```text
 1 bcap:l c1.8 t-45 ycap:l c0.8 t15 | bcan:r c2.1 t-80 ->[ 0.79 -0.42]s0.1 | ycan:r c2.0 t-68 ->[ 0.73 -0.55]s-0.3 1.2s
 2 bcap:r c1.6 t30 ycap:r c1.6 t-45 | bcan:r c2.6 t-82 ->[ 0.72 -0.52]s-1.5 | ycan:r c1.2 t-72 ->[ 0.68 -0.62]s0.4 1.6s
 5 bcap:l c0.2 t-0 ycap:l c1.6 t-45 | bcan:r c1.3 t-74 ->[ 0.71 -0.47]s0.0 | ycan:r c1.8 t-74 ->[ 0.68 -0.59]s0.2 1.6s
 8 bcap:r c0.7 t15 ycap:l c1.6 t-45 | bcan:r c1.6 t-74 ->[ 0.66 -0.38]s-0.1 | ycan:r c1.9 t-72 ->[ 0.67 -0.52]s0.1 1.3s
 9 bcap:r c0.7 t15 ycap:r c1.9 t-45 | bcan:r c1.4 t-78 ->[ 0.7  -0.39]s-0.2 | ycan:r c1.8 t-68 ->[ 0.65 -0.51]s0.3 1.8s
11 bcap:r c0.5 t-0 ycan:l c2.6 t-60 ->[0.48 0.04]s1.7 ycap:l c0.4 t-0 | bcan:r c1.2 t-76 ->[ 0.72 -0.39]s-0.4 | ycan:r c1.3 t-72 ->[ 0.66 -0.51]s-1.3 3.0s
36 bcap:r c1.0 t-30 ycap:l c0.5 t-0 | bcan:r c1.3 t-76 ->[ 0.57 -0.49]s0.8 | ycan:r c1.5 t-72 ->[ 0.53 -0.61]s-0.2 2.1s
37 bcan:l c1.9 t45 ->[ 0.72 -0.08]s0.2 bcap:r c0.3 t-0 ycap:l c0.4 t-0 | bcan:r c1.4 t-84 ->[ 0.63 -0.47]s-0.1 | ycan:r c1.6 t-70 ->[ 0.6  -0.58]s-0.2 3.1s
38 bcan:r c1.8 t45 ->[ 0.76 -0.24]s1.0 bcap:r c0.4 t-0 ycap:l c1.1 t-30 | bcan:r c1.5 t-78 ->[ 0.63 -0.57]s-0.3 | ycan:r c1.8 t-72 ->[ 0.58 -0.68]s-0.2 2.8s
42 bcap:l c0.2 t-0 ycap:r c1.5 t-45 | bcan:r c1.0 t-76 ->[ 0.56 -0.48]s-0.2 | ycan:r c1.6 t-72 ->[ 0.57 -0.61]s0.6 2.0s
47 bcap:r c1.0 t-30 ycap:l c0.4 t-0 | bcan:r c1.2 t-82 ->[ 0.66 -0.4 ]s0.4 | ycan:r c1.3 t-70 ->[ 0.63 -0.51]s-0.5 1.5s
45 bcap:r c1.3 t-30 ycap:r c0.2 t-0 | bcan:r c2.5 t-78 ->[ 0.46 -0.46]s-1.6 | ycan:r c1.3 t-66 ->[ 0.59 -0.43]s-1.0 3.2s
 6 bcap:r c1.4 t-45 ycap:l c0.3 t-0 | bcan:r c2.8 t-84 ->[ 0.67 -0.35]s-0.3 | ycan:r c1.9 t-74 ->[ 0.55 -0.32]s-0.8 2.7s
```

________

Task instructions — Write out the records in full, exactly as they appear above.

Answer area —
```text
 1 bcap:l c1.8 t-45 ycap:l c0.8 t15 | bcan:r c2.1 t-80 ->[ 0.79 -0.42]s0.1 | ycan:r c2.0 t-68 ->[ 0.73 -0.55]s-0.3 1.2s
 2 bcap:r c1.6 t30 ycap:r c1.6 t-45 | bcan:r c2.6 t-82 ->[ 0.72 -0.52]s-1.5 | ycan:r c1.2 t-72 ->[ 0.68 -0.62]s0.4 1.6s
 5 bcap:l c0.2 t-0 ycap:l c1.6 t-45 | bcan:r c1.3 t-74 ->[ 0.71 -0.47]s0.0 | ycan:r c1.8 t-74 ->[ 0.68 -0.59]s0.2 1.6s
 8 bcap:r c0.7 t15 ycap:l c1.6 t-45 | bcan:r c1.6 t-74 ->[ 0.66 -0.38]s-0.1 | ycan:r c1.9 t-72 ->[ 0.67 -0.52]s0.1 1.3s
 9 bcap:r c0.7 t15 ycap:r c1.9 t-45 | bcan:r c1.4 t-78 ->[ 0.7  -0.39]s-0.2 | ycan:r c1.8 t-68 ->[ 0.65 -0.51]s0.3 1.8s
11 bcap:r c0.5 t-0 ycan:l c2.6 t-60 ->[0.48 0.04]s1.7 ycap:l c0.4 t-0 | bcan:r c1.2 t-76 ->[ 0.72 -0.39]s-0.4 | ycan:r c1.3 t-72 ->[ 0.66 -0.51]s-1.3 3.0s
36 bcap:r c1.0 t-30 ycap:l c0.5 t-0 | bcan:r c1.3 t-76 ->[ 0.57 -0.49]s0.8 | ycan:r c1.5 t-72 ->[ 0.53 -0.61]s-0.2 2.1s
37 bcan:l c1.9 t45 ->[ 0.72 -0.08]s0.2 bcap:r c0.3 t-0 ycap:l c0.4 t-0 | bcan:r c1.4 t-84 ->[ 0.63 -0.47]s-0.1 | ycan:r c1.6 t-70 ->[ 0.6  -0.58]s-0.2 3.1s
38 bcan:r c1.8 t45 ->[ 0.76 -0.24]s1.0 bcap:r c0.4 t-0 ycap:l c1.1 t-30 | bcan:r c1.5 t-78 ->[ 0.63 -0.57]s-0.3 | ycan:r c1.8 t-72 ->[ 0.58 -0.68]s-0.2 2.8s
42 bcap:l c0.2 t-0 ycap:r c1.5 t-45 | bcan:r c1.0 t-76 ->[ 0.56 -0.48]s-0.2 | ycan:r c1.6 t-72 ->[ 0.57 -0.61]s0.6 2.0s
47 bcap:r c1.0 t-30 ycap:l c0.4 t-0 | bcan:r c1.2 t-82 ->[ 0.66 -0.4 ]s0.4 | ycan:r c1.3 t-70 ->[ 0.63 -0.51]s-0.5 1.5s
45 bcap:r c1.3 t-30 ycap:r c0.2 t-0 | bcan:r c2.5 t-78 ->[ 0.46 -0.46]s-1.6 | ycan:r c1.3 t-66 ->[ 0.59 -0.43]s-1.0 3.2s
 6 bcap:r c1.4 t-45 ycap:l c0.3 t-0 | bcan:r c2.8 t-84 ->[ 0.67 -0.35]s-0.3 | ycan:r c1.9 t-74 ->[ 0.55 -0.32]s-0.8 2.7s
```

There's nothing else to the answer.